Черчилль предлагал два варианта действий. 1). «Вторжение со стороны моря в Шлезвиг-Гольштейн сразу же поставит под удар Кильский канал и позволит Дании присоединиться к нам. Присоединение Дании откроет путь на Балтику. Британский контроль над Балтикой позволит русским армиям высадиться в 90 милях от Берлина». 2). Высадиться на Дарданеллах, завладеть Галлиполийским полуостровом, войти флотом в Мраморное море, продвинуться к Золотому Рогу и захватить Стамбул, принуждая турок сдаться и одновременно вовлекая в свою коалицию Грецию, Болгарию и Румынию. В обоих планах, как пишет Рой Дженкинс, расстояние между ртом и кубком было слишком большим», но Черчилль попросту не умел заниматься мелочами и «хватить жевать колючую проволоку во Фландрии».
Черчилль соглашался с тем, что наступившая война была “войной сверхжестокости. Раненых убивали на поле боя, мертвых сбрасывали в ямы, нейтральные корабли и суда со знаками Красного Креста топились на морях. Все усилия прилагались для того, чтобы задушить противостоящую нацию независимо от того, как страдало гражданское население. Города и памятники разрушались артиллерией, бомбы падали, не разбирая цели, ядовитые газы убивали солдат, огнеметы были направлены на тела, люди падали с неба, горя в огне, они гибли в темных пучинах моря. Может быть только каннибализм и издевательства над пленными не были использованы в этой битве цивилизованных, оснащенных наукой христианских государств. И то лишь только потому, что эти средства не давали нужных результатов”.
Трудной осенью 1914 г. французы и англичане потеряли более миллиона человек.
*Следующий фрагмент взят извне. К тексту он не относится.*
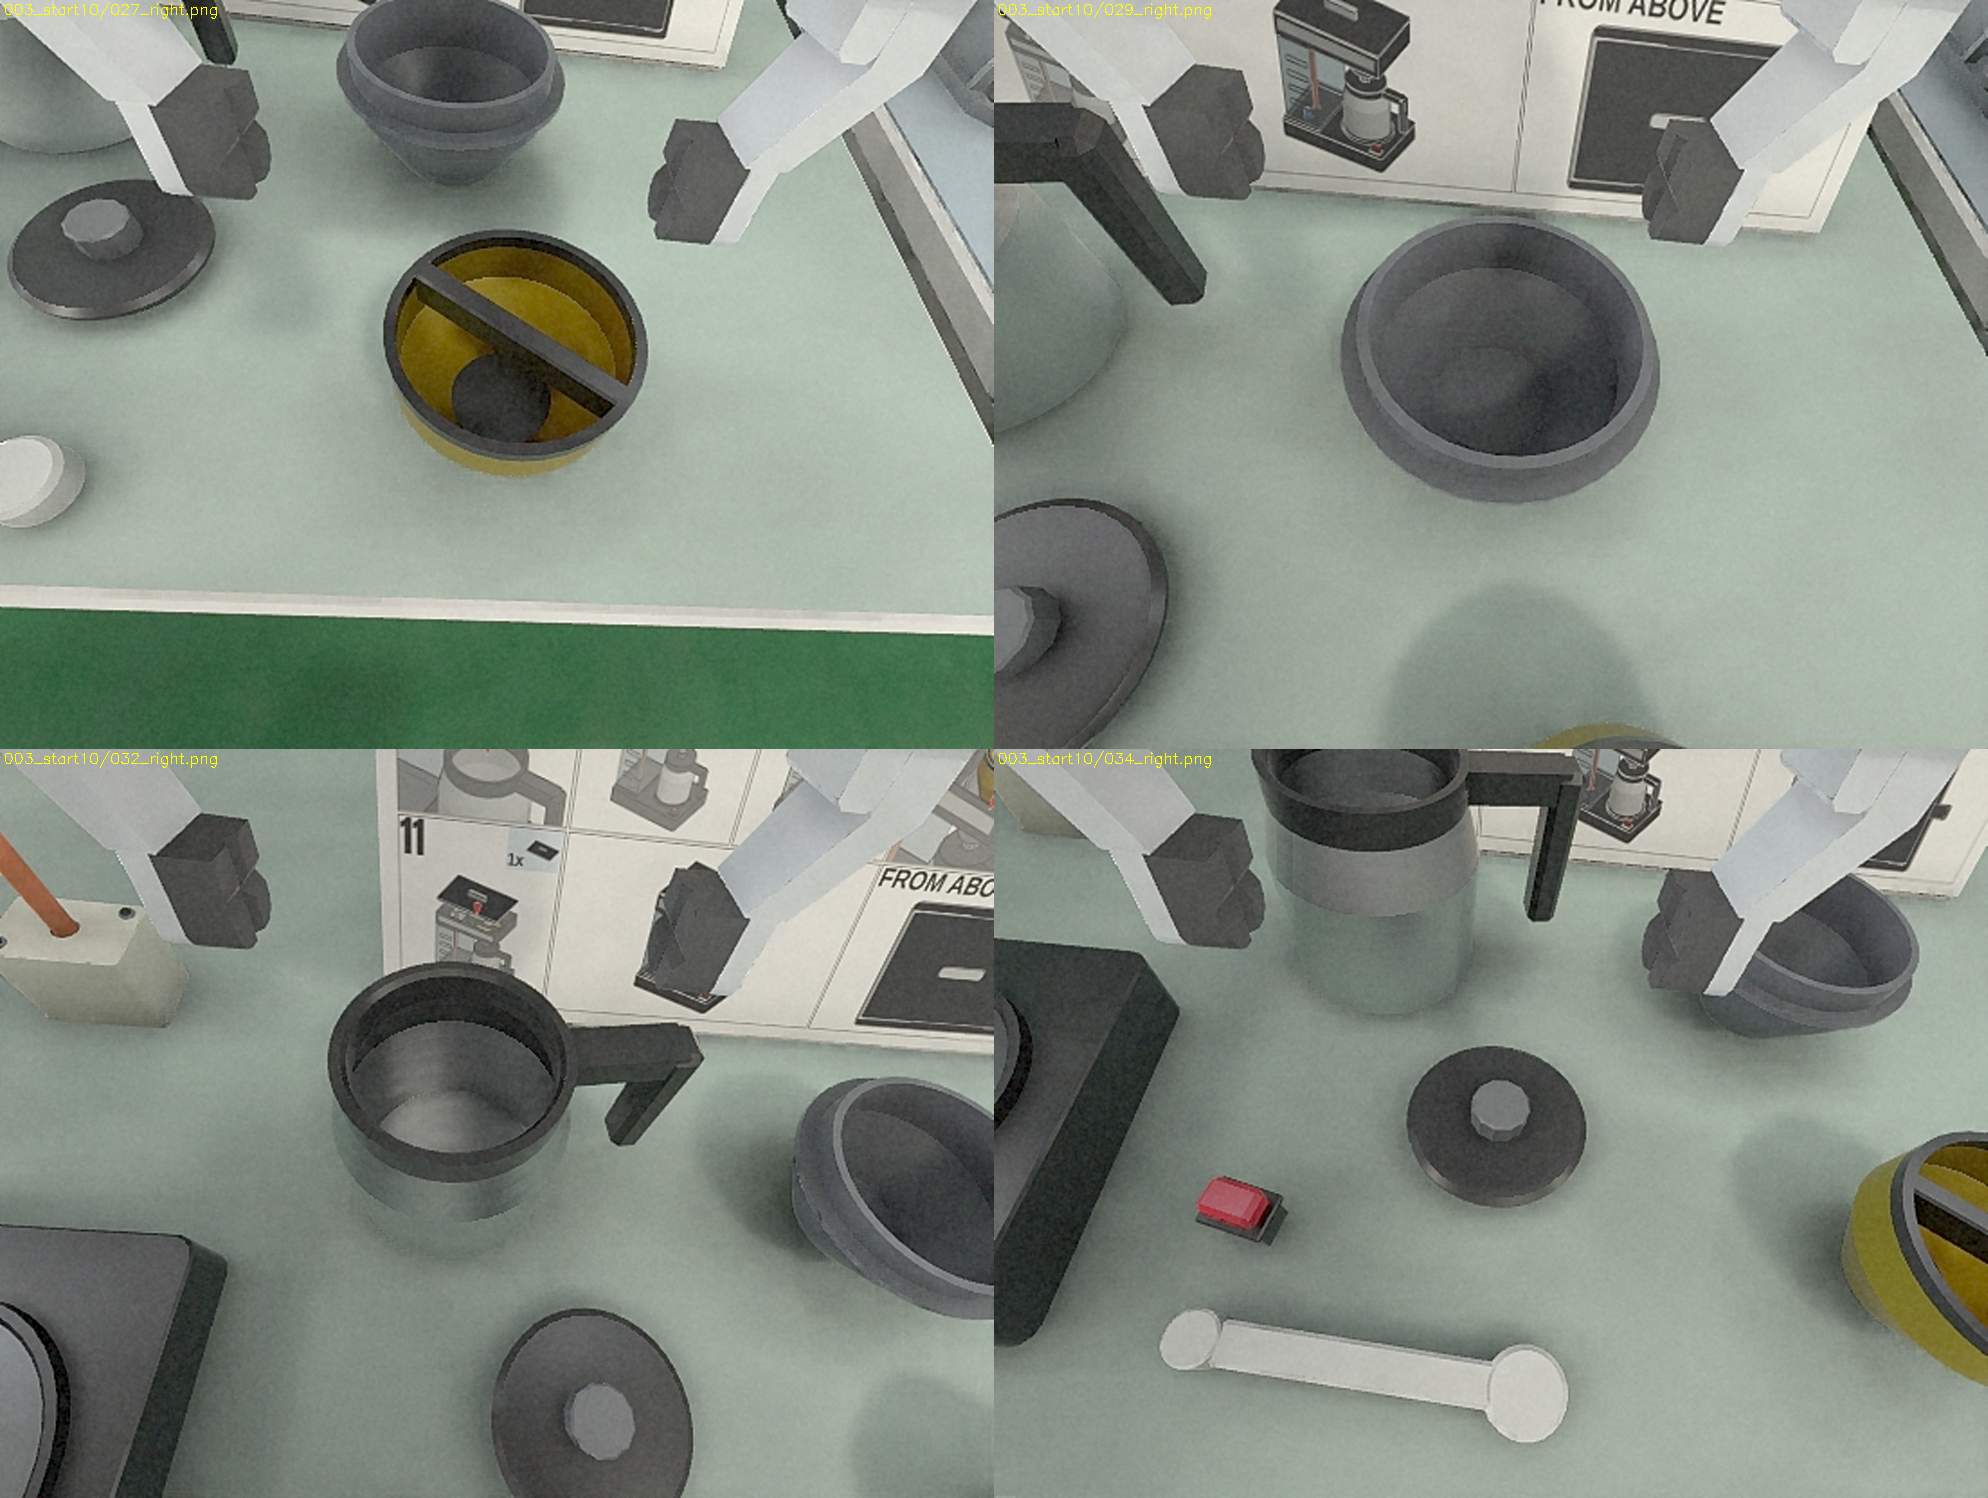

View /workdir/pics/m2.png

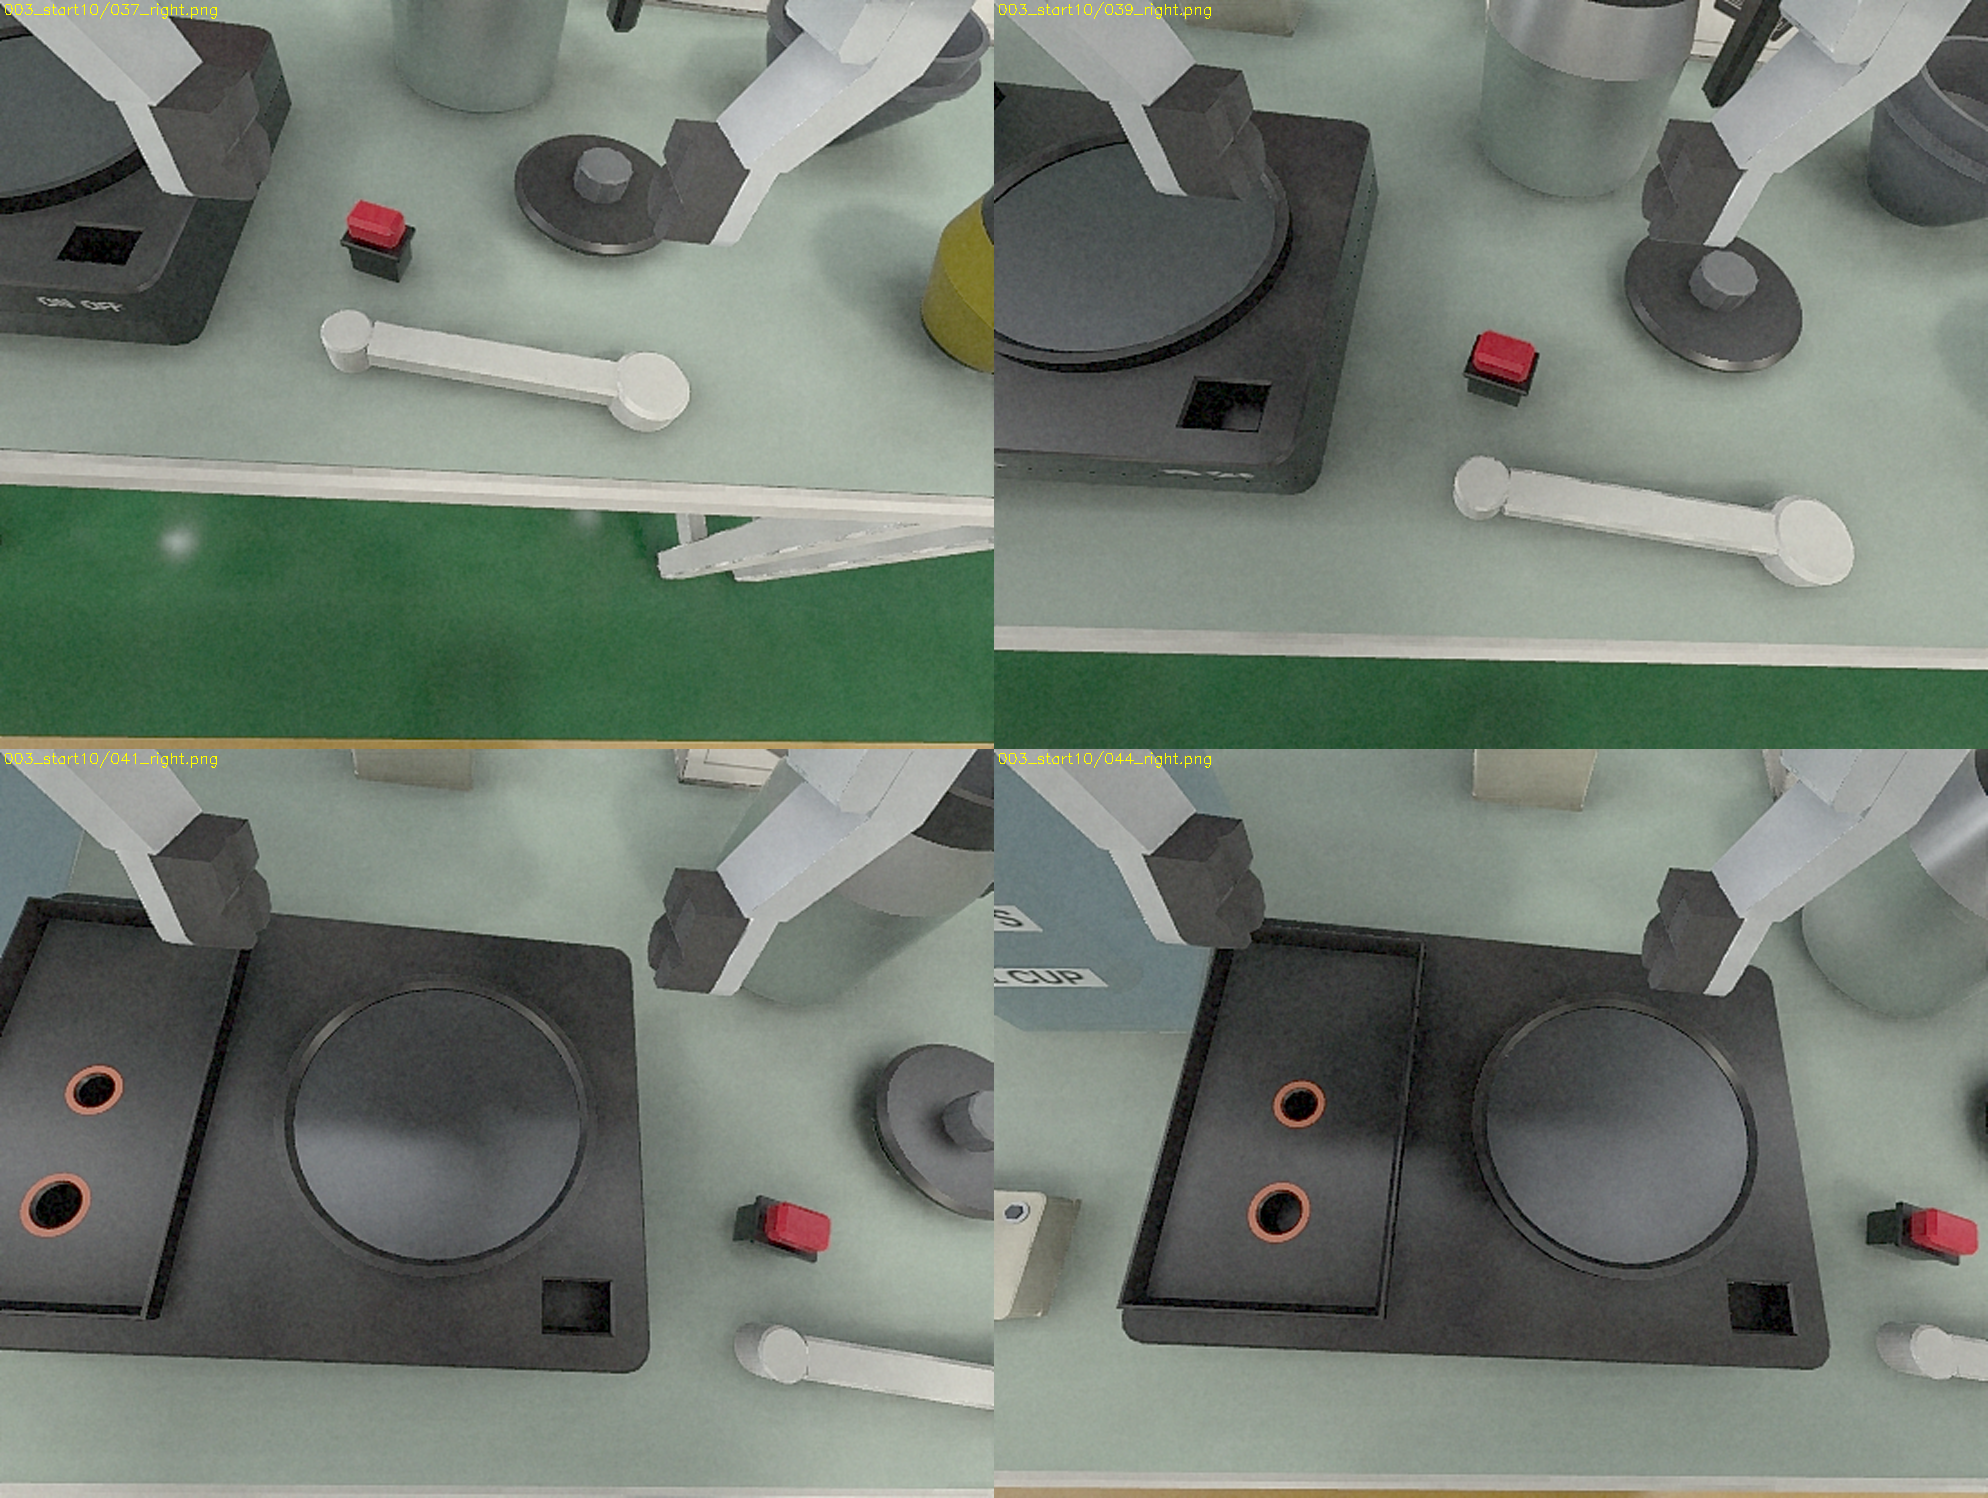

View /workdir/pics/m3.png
На Восточном фронте русские потери были примерно такими же. Два самых энергичных члена английского кабинета министров - Черчилль и Ллойд Джордж заявили в один голос, что войска не могут и дальше “жевать колючую проволоку”, и что ни одна война еще не выигрывалась сидением в окопах. Нужно найти альтернативу.
На одном из заседаний кабинета министров Черчилль предложил “обшить стальными листами трактор для того, чтобы несколько человек могли спрятаться в укрытии и пересечь ничейную полосу”. В сентябре 1914 г., купив имеющиеся в продаже трактора, он приказал обшить их стальными листами. Большое количество таких машин, с точки зрения Черчилля, могло бы помочь английской пехоте пробить линию фронта. В имении герцога Вестминстерского в обстановке исключительной секретности началось сооружение того, что называлось “ватер-клозетами для России”. Всем понятно было сокращение “ватер-клозет” - это были начальные буквы имени Уинстон Черчилль. Кто-то предложил называть новые наземные корабли танками и Черчилль согласился с этим предложением.